Cloudflare is an organisation whose software is designed to spread websites and online services across the internet, as well as provide hosting and essential internet infrastructure to millions of websites.

The bug was discovered around ten days ago by a member of Google’s security analysts team Project Zero, and after investigation, it appears that it has been in existence since September 2016.  ‘Cloudbleed’, as it has since been named (similar to the Heartbleed bug back in 2014), has been leaking chunks of server memory into webpages. In essence, if you have visited a website affected by Cloudbleed, it is possible some of your data has been breached. The Register describes Cloudbleed as "sitting down at a restaurant, supposedly at a clean table, and in addition to being handed a menu, you're also handed the contents of the previous diner's wallet or purse." Cloudfare has now fully explained the exact causes in a blog post.

 

Am I at risk?

Cloudflare host many popular and well known sites including (to name a few at random) Uber, OKCupid, Fitbit, TFL (Transport for London), Bitpay, Yelp, Curse.com (which includes other curse sites including Minecraftforum.net), bitshare.com, greenwichmeantime.com, opencart.com, runnersworld.com, whatismyip.com, xbmc.org.
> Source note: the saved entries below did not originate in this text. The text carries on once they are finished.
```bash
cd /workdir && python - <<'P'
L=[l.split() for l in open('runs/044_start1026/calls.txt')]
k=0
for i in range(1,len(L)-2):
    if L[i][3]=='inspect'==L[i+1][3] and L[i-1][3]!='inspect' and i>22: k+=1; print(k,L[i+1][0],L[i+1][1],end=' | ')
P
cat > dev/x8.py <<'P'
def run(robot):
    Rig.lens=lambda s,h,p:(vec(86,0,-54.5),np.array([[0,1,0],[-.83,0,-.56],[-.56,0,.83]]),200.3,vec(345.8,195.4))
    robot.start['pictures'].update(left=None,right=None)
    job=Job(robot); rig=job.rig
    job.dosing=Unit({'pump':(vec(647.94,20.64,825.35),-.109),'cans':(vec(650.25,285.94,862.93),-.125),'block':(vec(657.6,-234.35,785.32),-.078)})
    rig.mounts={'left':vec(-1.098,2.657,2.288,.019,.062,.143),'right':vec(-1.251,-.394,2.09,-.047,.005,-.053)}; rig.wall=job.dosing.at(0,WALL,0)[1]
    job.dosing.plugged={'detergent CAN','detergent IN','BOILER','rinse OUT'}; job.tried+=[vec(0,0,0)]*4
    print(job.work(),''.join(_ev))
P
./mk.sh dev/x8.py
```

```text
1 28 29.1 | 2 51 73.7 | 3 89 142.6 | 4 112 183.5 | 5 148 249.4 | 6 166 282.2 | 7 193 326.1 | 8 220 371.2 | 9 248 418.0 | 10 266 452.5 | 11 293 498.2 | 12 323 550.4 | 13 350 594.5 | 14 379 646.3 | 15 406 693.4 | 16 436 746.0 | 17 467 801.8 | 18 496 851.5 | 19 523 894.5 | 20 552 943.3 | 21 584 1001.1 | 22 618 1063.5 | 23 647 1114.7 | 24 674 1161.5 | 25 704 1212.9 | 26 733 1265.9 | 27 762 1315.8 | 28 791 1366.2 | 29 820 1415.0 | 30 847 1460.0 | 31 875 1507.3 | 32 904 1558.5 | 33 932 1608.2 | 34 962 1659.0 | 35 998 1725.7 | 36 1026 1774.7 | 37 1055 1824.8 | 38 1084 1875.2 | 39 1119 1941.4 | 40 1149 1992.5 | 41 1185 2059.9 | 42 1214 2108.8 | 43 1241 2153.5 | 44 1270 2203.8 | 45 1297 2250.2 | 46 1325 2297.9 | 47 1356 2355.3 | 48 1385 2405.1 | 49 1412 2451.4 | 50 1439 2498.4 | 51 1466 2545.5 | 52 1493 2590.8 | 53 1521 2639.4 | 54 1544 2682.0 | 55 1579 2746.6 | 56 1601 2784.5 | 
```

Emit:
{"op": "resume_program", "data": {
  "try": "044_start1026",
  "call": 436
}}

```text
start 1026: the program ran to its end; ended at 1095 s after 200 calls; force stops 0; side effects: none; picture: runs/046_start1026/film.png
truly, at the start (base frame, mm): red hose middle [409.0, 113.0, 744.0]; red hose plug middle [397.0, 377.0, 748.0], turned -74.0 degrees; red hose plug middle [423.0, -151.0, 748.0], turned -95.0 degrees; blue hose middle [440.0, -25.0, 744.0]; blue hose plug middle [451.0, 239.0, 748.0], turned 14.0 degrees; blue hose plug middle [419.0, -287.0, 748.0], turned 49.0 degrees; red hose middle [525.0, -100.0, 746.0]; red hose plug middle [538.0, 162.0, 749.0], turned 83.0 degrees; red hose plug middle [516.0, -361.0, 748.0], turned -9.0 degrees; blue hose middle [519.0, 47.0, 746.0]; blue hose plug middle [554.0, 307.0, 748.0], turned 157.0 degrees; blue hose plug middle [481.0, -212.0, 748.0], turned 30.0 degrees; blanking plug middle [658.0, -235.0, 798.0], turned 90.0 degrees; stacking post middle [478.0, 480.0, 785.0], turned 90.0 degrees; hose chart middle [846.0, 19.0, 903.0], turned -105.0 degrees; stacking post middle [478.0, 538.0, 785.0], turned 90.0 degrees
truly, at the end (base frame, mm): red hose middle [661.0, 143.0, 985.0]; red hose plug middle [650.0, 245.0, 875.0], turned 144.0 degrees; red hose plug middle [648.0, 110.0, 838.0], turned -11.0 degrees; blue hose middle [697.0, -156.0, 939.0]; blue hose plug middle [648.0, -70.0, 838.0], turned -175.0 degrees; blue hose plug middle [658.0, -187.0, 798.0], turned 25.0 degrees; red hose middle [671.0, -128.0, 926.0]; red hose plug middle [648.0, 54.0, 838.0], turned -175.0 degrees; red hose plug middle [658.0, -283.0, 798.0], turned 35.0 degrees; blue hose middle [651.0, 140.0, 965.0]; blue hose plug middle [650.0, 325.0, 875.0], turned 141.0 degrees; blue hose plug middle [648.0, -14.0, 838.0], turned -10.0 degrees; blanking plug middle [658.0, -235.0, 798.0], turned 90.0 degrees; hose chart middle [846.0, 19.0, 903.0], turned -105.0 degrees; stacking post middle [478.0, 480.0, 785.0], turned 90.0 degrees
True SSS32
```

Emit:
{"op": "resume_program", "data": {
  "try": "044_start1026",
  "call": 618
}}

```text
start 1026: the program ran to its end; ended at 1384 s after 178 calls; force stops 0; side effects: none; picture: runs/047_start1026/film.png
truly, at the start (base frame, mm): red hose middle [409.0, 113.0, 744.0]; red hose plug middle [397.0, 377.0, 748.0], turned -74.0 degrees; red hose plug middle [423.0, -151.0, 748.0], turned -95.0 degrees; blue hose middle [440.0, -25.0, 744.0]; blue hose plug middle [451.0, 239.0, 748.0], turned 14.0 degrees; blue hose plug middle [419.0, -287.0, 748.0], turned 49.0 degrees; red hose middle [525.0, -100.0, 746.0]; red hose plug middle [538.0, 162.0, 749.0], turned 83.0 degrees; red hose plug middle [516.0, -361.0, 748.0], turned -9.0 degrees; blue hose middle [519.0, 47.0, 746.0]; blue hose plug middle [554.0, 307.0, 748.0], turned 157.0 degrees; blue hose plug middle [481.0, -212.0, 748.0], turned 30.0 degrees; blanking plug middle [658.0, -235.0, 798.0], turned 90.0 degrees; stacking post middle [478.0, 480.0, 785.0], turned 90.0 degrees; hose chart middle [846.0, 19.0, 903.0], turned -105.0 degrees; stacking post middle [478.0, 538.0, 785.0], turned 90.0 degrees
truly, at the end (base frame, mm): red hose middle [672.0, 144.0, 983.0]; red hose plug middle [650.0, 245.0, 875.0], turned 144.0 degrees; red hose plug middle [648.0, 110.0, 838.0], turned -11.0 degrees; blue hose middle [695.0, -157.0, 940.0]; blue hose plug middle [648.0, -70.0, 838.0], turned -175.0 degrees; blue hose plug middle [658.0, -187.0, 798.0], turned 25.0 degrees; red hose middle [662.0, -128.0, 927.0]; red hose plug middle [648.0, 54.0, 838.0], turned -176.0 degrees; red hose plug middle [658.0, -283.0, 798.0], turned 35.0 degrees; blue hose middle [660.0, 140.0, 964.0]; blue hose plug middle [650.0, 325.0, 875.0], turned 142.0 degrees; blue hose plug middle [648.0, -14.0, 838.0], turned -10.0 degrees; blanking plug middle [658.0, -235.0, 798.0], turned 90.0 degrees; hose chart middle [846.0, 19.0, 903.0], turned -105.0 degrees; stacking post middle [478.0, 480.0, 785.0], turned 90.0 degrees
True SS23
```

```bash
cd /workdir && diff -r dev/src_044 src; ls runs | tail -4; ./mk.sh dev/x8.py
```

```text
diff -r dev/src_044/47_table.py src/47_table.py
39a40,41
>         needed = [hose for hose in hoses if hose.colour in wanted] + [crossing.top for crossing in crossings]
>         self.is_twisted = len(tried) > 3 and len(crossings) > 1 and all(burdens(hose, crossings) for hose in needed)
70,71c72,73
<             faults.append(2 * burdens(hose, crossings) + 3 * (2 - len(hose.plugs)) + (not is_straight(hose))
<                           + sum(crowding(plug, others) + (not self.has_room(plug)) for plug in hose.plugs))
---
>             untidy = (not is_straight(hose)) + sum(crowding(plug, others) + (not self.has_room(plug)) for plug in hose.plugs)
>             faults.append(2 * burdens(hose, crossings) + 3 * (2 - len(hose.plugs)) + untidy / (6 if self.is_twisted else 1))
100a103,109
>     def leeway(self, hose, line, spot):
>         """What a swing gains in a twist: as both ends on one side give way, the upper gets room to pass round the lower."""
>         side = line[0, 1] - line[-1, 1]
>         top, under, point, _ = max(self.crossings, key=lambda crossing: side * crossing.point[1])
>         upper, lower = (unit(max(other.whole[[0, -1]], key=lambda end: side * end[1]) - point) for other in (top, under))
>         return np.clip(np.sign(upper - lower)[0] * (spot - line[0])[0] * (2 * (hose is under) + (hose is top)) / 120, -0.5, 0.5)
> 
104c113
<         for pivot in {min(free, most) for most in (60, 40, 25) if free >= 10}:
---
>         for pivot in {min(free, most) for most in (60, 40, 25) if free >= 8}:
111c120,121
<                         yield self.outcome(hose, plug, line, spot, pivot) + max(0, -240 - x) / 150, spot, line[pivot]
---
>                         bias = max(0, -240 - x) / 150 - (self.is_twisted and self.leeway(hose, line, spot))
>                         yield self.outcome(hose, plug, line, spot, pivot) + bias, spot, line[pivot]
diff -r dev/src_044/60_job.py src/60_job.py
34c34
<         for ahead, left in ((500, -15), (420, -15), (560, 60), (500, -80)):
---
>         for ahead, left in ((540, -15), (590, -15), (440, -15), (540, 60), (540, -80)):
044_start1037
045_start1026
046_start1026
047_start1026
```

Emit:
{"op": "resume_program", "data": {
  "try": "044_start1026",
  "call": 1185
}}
Although there is no official comprehensive list of affected websites, a Github user has posted a list of sites believed to be compromised, revealing that up to 4,287,625 sites may be at risk.

The good news is that once discovered, the flaw was sealed very quickly. However, it is likely that your data could have been trawled during the six months it was active. At its height, which is estimated to have been between February 13th to the 18th 2017, Cloudflare state that 1 in every 3,300,000 HTTP requests through Cloudflare potentially resulted in memory leakage.

Tavis Ormandy, from Google Project Zero wrote in an advisory: “I’ve informed Cloudflare what I’m working on. I’m finding private messages from major dating sites, full messages from a well-known chat service, frames from adult video sites, hotel bookings […] We’re talking full https requests, client IP addresses, full responses, cookies, passwords, keys, data, everything.”

What now?

Due to the nature of the breach, it is effectively impossible to confirm whose data has been compromised, so a standard precaution is to change your passwords for all of these sites. If you re-use passwords for sites, as many of us do because we can’t remember different passwords for each and every site we visit, then it is strongly advised that you change ALL of your passwords.

Every month, we seem to be struck with a new breach and have to change passwords as a result. One recommended way to protect yourself even more is to use long passwords. Complex passwords are good, but long passwords are better. The longer the password, the stronger it is (although if it is made up of known words it can be easy to crack).

A password manager may be a helpful idea if you struggle to remember them, as even though they are being targeted daily, password management sites are among the most secure. They use very strong encryption and provide multi-factor authentication tools which are stronger still. When using a password manager, you can assign a different password for each site and have the manager generate a strong password which matches your requirements. Passwords of 12 characters and above which consist of random characters take an inordinate amount of time to crack and are pretty inviolable for even the professional cracker. By using a password manager, you have to remember only the one password. Needless to say, this should be both long and complex.